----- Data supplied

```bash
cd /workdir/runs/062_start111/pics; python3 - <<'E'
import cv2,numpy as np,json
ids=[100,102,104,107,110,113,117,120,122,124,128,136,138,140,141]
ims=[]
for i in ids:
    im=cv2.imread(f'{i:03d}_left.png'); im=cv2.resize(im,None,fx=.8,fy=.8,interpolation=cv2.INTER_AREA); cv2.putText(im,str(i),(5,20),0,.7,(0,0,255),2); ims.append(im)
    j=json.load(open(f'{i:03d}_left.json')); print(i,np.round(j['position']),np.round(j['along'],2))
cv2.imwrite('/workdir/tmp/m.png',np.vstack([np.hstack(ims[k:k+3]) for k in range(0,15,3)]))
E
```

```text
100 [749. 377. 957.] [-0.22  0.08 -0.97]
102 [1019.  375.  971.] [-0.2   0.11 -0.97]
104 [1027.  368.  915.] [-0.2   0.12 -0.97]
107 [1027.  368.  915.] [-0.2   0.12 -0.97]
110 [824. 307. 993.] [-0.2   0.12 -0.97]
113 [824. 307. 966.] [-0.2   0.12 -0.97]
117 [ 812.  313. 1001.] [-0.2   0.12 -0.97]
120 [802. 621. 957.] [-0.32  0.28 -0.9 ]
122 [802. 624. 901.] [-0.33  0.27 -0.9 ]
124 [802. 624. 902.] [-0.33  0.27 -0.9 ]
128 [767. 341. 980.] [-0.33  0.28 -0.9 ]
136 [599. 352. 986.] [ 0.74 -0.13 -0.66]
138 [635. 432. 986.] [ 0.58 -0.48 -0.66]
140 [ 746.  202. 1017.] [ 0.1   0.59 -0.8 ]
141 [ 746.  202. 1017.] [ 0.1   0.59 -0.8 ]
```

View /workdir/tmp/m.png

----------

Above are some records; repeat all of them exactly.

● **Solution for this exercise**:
```bash
cd /workdir/runs/062_start111/pics; python3 - <<'E'
import cv2,numpy as np,json
ids=[100,102,104,107,110,113,117,120,122,124,128,136,138,140,141]
ims=[]
for i in ids:
    im=cv2.imread(f'{i:03d}_left.png'); im=cv2.resize(im,None,fx=.8,fy=.8,interpolation=cv2.INTER_AREA); cv2.putText(im,str(i),(5,20),0,.7,(0,0,255),2); ims.append(im)
    j=json.load(open(f'{i:03d}_left.json')); print(i,np.round(j['position']),np.round(j['along'],2))
cv2.imwrite('/workdir/tmp/m.png',np.vstack([np.hstack(ims[k:k+3]) for k in range(0,15,3)]))
E
```

```text
100 [749. 377. 957.] [-0.22  0.08 -0.97]
102 [1019.  375.  971.] [-0.2   0.11 -0.97]
104 [1027.  368.  915.] [-0.2   0.12 -0.97]
107 [1027.  368.  915.] [-0.2   0.12 -0.97]
110 [824. 307. 993.] [-0.2   0.12 -0.97]
113 [824. 307. 966.] [-0.2   0.12 -0.97]
117 [ 812.  313. 1001.] [-0.2   0.12 -0.97]
120 [802. 621. 957.] [-0.32  0.28 -0.9 ]
122 [802. 624. 901.] [-0.33  0.27 -0.9 ]
124 [802. 624. 902.] [-0.33  0.27 -0.9 ]
128 [767. 341. 980.] [-0.33  0.28 -0.9 ]
136 [599. 352. 986.] [ 0.74 -0.13 -0.66]
138 [635. 432. 986.] [ 0.58 -0.48 -0.66]
140 [ 746.  202. 1017.] [ 0.1   0.59 -0.8 ]
141 [ 746.  202. 1017.] [ 0.1   0.59 -0.8 ]
```

View /workdir/tmp/m.png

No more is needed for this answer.